Ida Inspiration black and white photo

Announcing the Winners of the Let's Go Colorado! Photography Contest

Earlier this month, the Denver Art Museum held the Let's Go Colorado! photography contest. Participants were instructed to follow in the footsteps of photographers Timothy H. O'Sullivan and William H. Bell, whose work is currently on view in On Desert Time: Landscape Photographs by O’Sullivan & Bell, 1871-1874, and capture an image that reflects both the bones of the Colorado landscape and their own discoveries in the area.

Check out our Facebook page to see the top 30 winning submissions, which will be on view at Untitled: Stop Motion on September 30. The Denver Art Museum is proud to partner with Your 6 Hometown Toyota Stores to provide opportunities for aspiring artists to showcase their work at the museum through this unique contest.

At top is the overall winner, Ida Inspiration by Paola Scharberg. Photography curator Eric Paddock had this to say about it:

"It is easy to believe that the effort of climbing a mountain is enough to make any picture good. Ida Inspiration demonstrates that there is a lot more to it than that. The photographer stepped back from the figure in the foreground to show someone sitting at the edge of a vast and physically complicated landscape. I can’t tell whether that person is drawing, writing in a journal, or just unwrapping a sandwich, but that relaxed pose makes the idea of sitting on a mountain top seem more like a natural occurrence than a moment of triumph—as if that person simply belongs there. I like the way the diagonal ridge drifts off to the right and leads the eye to Longs Peak on the farthest horizon. And I’m excited by the jumble of talus, cliffs and snow in that glaciated bowl at the seated figure’s feet. To me, this entry reflects the spirit of nineteenth-century explorer-photographers like those featured in the DAM’s On Desert Time exhibition."

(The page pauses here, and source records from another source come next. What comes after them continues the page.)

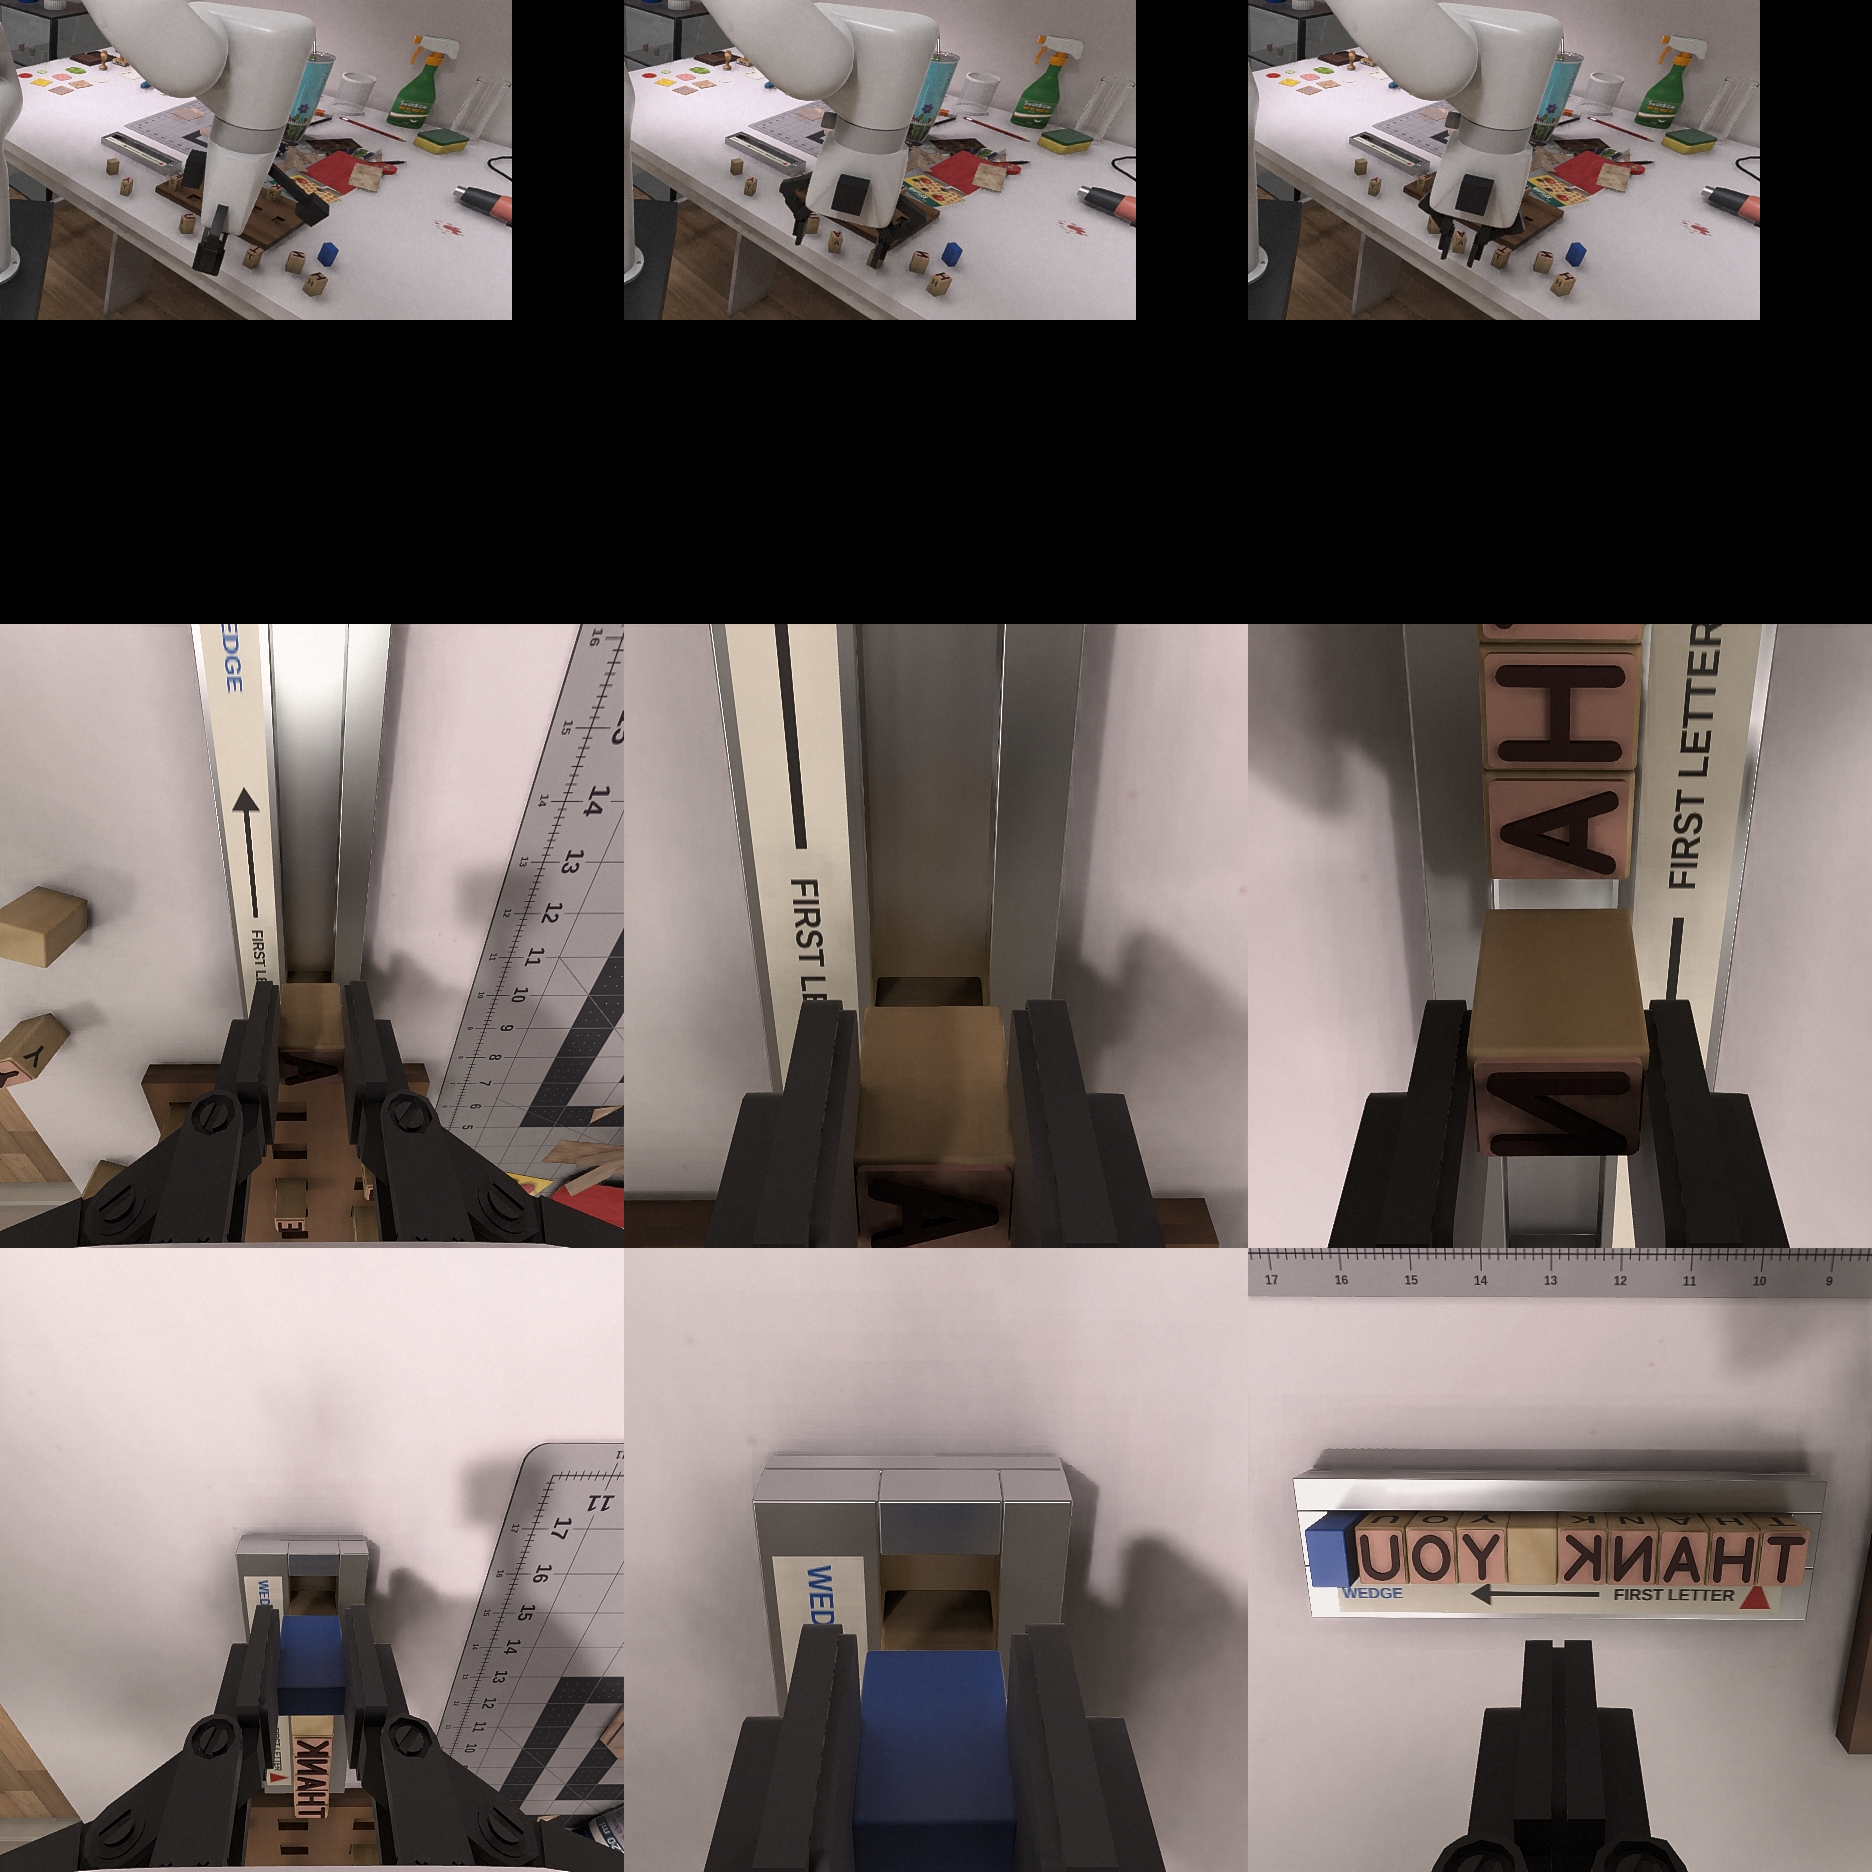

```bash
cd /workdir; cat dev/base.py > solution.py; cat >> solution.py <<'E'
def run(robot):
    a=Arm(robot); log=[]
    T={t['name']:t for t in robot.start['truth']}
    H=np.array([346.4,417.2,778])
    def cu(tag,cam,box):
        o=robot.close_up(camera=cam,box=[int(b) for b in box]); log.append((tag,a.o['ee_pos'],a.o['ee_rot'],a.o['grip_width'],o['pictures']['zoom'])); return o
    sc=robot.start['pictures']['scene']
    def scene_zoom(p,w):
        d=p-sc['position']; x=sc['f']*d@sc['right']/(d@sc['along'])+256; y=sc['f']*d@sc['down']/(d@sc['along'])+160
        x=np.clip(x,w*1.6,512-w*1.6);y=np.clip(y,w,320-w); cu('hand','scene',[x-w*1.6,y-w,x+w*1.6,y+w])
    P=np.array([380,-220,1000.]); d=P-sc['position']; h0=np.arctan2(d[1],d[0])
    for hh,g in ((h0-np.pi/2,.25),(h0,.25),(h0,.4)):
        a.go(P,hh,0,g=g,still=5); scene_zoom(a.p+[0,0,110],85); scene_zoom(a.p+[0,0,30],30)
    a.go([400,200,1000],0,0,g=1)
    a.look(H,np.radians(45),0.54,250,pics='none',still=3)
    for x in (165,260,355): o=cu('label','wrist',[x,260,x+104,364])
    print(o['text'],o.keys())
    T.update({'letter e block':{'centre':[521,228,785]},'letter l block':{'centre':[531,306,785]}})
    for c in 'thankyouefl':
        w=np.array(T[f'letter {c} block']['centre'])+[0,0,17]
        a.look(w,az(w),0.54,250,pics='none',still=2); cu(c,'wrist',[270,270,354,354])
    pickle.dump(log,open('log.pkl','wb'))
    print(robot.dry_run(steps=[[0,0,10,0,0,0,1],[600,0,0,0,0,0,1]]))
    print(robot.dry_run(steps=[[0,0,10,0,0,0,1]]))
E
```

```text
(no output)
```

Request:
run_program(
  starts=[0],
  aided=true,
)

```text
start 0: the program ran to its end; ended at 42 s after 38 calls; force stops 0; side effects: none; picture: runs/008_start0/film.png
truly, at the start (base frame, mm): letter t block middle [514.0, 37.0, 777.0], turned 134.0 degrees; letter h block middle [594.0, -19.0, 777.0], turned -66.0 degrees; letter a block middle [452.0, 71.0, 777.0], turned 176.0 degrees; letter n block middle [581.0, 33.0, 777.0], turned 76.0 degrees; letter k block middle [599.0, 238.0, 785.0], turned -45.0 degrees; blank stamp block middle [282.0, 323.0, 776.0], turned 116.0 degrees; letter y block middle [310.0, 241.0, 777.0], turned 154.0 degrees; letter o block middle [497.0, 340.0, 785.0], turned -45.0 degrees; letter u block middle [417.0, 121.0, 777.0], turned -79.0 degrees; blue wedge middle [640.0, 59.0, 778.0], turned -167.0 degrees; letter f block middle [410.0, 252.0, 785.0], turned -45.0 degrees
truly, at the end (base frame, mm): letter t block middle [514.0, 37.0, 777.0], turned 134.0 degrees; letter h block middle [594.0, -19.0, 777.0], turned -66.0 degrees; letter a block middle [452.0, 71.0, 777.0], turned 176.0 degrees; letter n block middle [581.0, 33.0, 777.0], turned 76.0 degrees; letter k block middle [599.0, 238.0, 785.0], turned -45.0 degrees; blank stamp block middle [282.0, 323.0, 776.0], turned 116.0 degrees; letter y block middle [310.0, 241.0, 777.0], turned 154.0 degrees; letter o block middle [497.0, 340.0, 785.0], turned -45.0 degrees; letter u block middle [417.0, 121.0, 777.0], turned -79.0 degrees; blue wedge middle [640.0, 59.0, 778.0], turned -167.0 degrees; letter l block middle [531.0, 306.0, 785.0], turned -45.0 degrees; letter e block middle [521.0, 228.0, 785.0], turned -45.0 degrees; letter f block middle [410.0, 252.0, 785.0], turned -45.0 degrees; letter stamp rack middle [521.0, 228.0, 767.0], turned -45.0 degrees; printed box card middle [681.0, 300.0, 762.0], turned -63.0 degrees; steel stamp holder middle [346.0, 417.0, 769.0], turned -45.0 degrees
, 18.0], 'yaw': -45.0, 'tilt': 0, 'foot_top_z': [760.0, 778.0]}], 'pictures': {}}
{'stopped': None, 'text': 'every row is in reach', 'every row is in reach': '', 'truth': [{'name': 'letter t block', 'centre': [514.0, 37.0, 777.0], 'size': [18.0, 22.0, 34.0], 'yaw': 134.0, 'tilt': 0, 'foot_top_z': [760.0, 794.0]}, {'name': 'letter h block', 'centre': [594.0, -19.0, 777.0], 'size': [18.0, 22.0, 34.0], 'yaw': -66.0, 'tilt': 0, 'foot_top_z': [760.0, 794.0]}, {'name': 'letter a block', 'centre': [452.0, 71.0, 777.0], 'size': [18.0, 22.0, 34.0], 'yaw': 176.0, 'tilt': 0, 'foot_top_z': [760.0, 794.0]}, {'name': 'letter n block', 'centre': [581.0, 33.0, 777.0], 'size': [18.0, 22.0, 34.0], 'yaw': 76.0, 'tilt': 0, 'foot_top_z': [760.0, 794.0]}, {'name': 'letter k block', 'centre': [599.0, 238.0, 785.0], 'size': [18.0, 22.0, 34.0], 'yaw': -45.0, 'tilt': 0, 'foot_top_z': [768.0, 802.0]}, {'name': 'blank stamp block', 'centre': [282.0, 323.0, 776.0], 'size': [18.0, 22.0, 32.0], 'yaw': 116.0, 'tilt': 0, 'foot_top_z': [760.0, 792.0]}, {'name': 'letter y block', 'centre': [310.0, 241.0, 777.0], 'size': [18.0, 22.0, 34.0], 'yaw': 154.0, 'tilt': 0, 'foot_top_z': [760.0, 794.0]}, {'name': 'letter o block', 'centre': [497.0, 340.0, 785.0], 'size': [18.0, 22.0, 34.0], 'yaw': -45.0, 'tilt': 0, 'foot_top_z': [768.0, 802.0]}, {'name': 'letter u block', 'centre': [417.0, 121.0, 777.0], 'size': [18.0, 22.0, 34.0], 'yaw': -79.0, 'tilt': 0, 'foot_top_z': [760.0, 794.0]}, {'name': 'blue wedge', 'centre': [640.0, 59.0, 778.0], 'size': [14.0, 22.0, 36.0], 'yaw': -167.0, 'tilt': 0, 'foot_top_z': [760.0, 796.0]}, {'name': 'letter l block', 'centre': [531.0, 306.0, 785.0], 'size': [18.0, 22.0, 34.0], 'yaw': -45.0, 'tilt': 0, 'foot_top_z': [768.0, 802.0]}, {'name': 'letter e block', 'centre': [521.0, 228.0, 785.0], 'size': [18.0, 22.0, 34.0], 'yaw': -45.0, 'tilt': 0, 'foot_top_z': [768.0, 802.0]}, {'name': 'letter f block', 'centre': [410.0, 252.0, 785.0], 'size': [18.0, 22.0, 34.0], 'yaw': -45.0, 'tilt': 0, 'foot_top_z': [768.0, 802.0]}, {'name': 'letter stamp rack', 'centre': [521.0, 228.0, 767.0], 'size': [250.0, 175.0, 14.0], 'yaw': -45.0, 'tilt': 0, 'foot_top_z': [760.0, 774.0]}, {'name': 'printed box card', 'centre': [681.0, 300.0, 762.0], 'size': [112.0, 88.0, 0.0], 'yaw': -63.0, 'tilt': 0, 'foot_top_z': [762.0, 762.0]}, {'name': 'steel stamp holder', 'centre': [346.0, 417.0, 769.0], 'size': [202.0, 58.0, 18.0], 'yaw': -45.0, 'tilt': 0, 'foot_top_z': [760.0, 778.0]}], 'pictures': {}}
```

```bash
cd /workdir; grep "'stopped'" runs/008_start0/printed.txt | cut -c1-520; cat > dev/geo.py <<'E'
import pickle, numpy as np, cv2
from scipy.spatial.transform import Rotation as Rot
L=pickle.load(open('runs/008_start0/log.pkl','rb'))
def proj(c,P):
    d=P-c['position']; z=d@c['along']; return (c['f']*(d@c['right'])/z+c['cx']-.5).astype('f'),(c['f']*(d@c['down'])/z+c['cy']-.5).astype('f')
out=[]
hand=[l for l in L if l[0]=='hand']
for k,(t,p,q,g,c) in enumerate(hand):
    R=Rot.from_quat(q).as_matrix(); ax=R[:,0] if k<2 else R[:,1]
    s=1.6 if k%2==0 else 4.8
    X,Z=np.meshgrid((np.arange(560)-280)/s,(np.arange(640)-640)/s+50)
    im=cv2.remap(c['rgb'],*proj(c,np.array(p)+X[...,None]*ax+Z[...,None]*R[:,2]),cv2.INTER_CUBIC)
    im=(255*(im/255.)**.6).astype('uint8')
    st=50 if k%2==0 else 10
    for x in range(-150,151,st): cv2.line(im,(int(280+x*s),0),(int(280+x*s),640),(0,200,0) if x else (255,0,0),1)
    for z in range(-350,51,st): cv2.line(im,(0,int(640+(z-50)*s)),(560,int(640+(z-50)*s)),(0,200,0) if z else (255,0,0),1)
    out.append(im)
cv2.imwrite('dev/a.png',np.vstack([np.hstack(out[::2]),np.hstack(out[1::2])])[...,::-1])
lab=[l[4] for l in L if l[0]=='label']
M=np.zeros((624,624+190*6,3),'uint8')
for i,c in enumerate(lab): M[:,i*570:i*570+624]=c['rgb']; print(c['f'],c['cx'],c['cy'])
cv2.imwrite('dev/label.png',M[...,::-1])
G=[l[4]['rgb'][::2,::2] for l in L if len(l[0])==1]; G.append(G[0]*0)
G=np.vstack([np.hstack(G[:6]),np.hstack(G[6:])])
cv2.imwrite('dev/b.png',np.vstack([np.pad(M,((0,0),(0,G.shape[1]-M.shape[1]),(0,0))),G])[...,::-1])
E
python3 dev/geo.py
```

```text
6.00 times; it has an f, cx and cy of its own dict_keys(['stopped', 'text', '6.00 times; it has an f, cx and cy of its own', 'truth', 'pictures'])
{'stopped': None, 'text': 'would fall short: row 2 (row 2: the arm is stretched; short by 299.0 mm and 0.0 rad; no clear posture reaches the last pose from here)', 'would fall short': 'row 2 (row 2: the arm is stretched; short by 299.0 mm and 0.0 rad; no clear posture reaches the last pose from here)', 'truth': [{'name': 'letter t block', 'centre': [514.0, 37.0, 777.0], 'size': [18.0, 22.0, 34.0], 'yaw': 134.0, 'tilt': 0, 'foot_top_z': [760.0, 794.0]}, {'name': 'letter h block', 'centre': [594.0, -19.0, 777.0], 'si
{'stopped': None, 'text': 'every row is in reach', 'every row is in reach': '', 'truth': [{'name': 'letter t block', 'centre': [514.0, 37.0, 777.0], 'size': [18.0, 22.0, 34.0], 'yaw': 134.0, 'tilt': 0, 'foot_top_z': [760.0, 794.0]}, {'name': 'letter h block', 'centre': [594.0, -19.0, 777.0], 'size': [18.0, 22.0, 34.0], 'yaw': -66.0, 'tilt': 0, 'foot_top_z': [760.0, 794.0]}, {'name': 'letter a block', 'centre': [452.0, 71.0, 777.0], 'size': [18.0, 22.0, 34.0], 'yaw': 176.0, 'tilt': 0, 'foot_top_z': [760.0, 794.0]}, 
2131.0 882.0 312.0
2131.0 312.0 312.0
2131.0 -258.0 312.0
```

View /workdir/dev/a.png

Below are the top five winning submissions chosen by the Denver Art Museum’s photography department.

Congratulations to all of these amazing photographers!

Top image credit: Ida Inspiration, © Paola Scharberg.

© the artist. Curator Eric Paddock said: Bing Ting is both a funny picture and one that speaks to an interesting moment in Colorado’s history. This old white delivery van is parked by the side of the road in St. Elmo, Colorado—one of the state’s most-photographed semi-ghost towns. But instead of photographing the town’s charming nineteenth-century architecture, the photographer has chosen to show us a rusting truck hemmed in by melting snowdrifts on a bright spring day. And where, in days past, the truck would have been emblazoned with the name of a dairy or a bakery or a dry cleaner, it’s now a rolling advertisement for bong hits.

Pawnee Buttes black and white photo

One of the top five winners. Photography curator Eric Paddock said: Although the location of Pawnee Buttes—the Pawnee National Grassland—is now speckled with fracking platforms and surrounded by gigantic wind turbines, the photograph evokes the sense of a pure and endless space that has shaped our idea of the American West for 200 years. The gently interlocking diagonals in the foreground, the grassy slopes surrounding the buttes, and the hazy horizon in the distance make this a picture of the place (northeastern Colorado) as well as the thing (the buttes). Smudges in the sky and dark vignetting in the corners of this glass ambrotype only add to feeling one is seeing the landscape in a dream.

© the artist. Photography curator Eric Paddock said: I am struck by the simple lyricism of Zen Reeds. The blades of grass and their reflections float in the frame like music in the air, with just enough space between and around them to make the picture one of serenity rather than chaos. Looking more closely, I like how the water’s surface tension forms little bulbs of light where the grasses and their reflections meet. The reflected clouds and vague underwater shapes at the bottom of the picture remind me of the way some of Monet’s paintings seem to exist outside of human time.

I am drawn to Wheeler Geologic Area not only by the remarkable landforms of the place, but by the way the shapes of the cones of rock, and their shadows, and the surrounding trees echo one another. The picture orchestrates a delicate mixture of sunshine and open shadow in a physical space that is both strange and majestic. And of course both the compressed form and the geological content of the photograph relate very specifically to those of the O’Sullivan and Bell photographs in On Desert Time. The photographer’s hand-applied collodion emulsion emphasizes that interesting historical relationship.